Although most spiders are equipped only with ocelli, jumping spiders and wolf spiders are exceptions. They have camera-type eyes with a thick cornea, which provides all the focusing power. The principal eyes of the jumping spider are unusual because, like birds of prey, they have a large pit in each retina that acts as a negative lens - it inverts and magnifies the image. This is comparable to the rear element of a telephoto lens in a camera.

The principal eyes of the jumping spider are also unusual because their retinas are narrow vertical strips, giving a restricted visual field of only a few degrees in the horizontal direction but about 20° in the vertical. These retinas move sideways to compensate for their thinness, and so greatly extend the field of view in the manner of a photocopier scanning a picture. A similar mechanism is found in some snails and crustaceans. In some other crustaceans, such as the iridescent
Sapphirina
with the appearance of a swimming opal, there is a more extreme development. Here the retina is merely a dot with only a few light detection cells, but constant movement in all directions puts these cells to continual use.

The iris controls the pupil size and, consequently, the amount of light entering the eye, in the manner of a camera diaphragm. But a further
mechanism for brightness control may also exist in camera-type eyes, involving a reflector lying behind the retina. Like the scallop eye, the eyes of some vertebrates also contain a mirror behind their retinas, again employing the silver fish-mirror mechanism. But here the mirror functions so as not to focus the light - light is prefocused by a lens. In this case, the mirror provides an adaptation to the night. In the dark-adapted state, the reflector returns to the retina light rays that initially passed between the retinal cells without detection. So the most is made of the light available - anything not detected first time will have a second chance. The reflector in the eyes of cats and crocodiles reflects the beams of headlights and torches, often appearing obvious as ‘eyeshine' at night. This represents the light missed both first
and
second time by the retina. When light levels are very low,
all
the rays striking the eye become invaluable to vision - the visual frontier between sight and blindness is approached. But when light levels are high, the reflector is redundant and becomes covered by a dark absorbing pigment. This mechanism is actually common in many nocturnal animals with camera-type eyes.
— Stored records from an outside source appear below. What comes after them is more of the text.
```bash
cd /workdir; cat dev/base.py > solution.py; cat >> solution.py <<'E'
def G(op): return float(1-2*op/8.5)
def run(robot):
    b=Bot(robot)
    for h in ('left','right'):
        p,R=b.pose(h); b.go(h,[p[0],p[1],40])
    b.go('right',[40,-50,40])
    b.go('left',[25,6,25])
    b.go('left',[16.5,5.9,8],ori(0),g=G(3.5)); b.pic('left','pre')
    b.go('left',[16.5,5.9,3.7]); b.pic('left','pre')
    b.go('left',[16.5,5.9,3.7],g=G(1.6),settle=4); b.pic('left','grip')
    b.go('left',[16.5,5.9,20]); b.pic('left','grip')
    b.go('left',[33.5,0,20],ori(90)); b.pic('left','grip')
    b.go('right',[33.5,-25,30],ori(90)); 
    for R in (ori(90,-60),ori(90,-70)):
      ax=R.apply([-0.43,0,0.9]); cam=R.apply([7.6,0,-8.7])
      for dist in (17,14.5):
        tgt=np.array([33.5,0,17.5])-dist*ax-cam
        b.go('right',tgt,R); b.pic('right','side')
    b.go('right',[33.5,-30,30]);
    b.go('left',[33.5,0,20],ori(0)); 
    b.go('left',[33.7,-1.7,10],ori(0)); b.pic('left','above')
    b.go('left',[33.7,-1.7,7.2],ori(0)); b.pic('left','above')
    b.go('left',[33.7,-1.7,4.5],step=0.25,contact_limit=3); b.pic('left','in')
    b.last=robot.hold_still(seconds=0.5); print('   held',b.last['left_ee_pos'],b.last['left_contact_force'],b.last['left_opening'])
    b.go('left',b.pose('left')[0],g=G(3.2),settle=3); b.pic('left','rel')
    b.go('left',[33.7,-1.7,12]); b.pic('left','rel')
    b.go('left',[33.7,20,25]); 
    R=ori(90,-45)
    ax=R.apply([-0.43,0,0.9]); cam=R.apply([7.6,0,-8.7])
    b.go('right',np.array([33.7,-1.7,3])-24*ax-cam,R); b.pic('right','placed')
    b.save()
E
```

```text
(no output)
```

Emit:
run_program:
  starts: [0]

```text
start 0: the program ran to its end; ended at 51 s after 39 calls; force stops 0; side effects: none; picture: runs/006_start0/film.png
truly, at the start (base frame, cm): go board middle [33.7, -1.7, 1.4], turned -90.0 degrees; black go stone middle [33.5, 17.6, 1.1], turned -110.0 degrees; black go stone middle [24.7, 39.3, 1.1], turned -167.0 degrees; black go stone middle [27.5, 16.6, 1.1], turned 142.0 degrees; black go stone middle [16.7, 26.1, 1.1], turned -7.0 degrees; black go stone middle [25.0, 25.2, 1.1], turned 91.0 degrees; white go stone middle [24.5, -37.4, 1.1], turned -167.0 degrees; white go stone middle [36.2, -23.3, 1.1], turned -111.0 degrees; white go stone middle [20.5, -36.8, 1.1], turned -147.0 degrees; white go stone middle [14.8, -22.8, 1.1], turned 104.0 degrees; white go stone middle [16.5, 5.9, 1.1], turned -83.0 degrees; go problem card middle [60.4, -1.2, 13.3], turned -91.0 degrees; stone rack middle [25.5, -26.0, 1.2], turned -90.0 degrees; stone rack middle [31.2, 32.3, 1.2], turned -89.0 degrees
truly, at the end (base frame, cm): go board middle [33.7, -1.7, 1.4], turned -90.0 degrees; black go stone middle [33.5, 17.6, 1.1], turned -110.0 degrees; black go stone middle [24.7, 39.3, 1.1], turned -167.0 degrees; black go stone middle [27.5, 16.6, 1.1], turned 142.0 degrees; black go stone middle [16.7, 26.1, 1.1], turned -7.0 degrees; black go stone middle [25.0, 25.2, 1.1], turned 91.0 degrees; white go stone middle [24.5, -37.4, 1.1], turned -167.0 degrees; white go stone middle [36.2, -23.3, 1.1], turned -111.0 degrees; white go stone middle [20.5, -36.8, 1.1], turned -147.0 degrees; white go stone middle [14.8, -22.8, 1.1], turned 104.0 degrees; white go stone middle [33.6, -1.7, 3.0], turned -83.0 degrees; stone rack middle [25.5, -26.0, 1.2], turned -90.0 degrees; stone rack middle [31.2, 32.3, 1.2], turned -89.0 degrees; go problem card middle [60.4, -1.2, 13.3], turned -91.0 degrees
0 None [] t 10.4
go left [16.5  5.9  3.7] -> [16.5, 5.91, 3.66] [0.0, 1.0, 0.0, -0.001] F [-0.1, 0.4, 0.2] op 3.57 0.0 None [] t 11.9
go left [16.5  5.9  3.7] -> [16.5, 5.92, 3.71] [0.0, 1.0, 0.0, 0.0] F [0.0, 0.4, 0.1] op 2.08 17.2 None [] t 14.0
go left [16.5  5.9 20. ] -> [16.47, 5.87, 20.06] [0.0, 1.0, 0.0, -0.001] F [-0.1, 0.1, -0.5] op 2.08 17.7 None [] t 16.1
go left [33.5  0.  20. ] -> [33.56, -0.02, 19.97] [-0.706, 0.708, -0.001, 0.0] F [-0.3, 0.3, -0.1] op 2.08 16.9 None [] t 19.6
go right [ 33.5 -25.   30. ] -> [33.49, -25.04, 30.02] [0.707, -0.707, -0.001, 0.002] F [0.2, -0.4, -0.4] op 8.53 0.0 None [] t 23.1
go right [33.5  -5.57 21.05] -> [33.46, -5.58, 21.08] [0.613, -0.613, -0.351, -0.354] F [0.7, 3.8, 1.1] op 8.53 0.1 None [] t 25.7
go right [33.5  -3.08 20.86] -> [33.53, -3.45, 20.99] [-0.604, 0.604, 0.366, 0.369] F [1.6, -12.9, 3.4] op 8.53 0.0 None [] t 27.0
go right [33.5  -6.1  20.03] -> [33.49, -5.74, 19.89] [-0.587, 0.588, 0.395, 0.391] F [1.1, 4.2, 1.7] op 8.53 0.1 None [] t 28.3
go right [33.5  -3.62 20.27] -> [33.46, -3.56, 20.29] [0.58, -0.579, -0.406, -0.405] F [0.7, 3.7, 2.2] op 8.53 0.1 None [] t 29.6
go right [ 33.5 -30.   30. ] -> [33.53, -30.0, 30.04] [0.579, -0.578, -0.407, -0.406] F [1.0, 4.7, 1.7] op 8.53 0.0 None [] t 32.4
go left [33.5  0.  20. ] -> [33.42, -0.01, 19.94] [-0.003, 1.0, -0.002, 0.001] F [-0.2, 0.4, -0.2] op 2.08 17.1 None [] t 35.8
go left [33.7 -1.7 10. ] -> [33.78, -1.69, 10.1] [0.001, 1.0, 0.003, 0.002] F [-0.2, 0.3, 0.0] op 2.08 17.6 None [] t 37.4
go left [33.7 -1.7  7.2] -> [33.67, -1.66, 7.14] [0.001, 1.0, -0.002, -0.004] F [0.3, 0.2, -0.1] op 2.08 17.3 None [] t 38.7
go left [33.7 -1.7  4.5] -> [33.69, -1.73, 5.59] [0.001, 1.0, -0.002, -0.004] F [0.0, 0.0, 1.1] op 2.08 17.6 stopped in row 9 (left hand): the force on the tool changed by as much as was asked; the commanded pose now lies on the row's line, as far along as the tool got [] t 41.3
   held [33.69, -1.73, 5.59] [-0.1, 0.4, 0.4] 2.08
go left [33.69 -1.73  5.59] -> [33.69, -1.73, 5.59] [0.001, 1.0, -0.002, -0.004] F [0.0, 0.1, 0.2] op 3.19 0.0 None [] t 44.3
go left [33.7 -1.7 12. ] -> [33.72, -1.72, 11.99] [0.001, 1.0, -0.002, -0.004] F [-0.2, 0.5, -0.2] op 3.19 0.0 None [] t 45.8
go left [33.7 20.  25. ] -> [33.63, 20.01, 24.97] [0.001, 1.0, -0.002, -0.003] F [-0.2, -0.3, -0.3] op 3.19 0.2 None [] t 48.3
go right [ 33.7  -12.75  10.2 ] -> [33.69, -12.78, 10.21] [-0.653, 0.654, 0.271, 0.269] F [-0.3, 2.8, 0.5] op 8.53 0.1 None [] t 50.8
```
Briefly stepping back over the visual threshold, into ‘not to see' territory, some light perceivers actually contain a retina and a lens. Included among these are the receptors of scorpions, many web-building spiders and most snails. But their small size is important. This receptor type is not an ‘eye' because it cannot focus an image on its retina - the retina is simply too close to the lens. The likely function of this receptor is to measure the average brightness or colour over large angles. As mentioned already, we are not so concerned with these light perceivers in this book, but they do help to illustrate just how much information can be acquired just from the architecture and size of a structure containing a lens and retina. The reason for writing about today's eyes in this chapter is merely to provide a palaeontological tool. Where internal views of a simple eye-like structure are possible, we can calculate whether visual images were formed - whether it really was a simple
eye
. And the
size
information will become even more important when we consider fossils in relation to the Cambrian enigma. But fossil eyes that reveal internal architecture are extremely rare. So the best studied fossil eyes belong to the second type of eye found in
animals, one where more information on sight can be deduced from just an outer surface. At least half the animals on Earth today are equipped with compound eyes.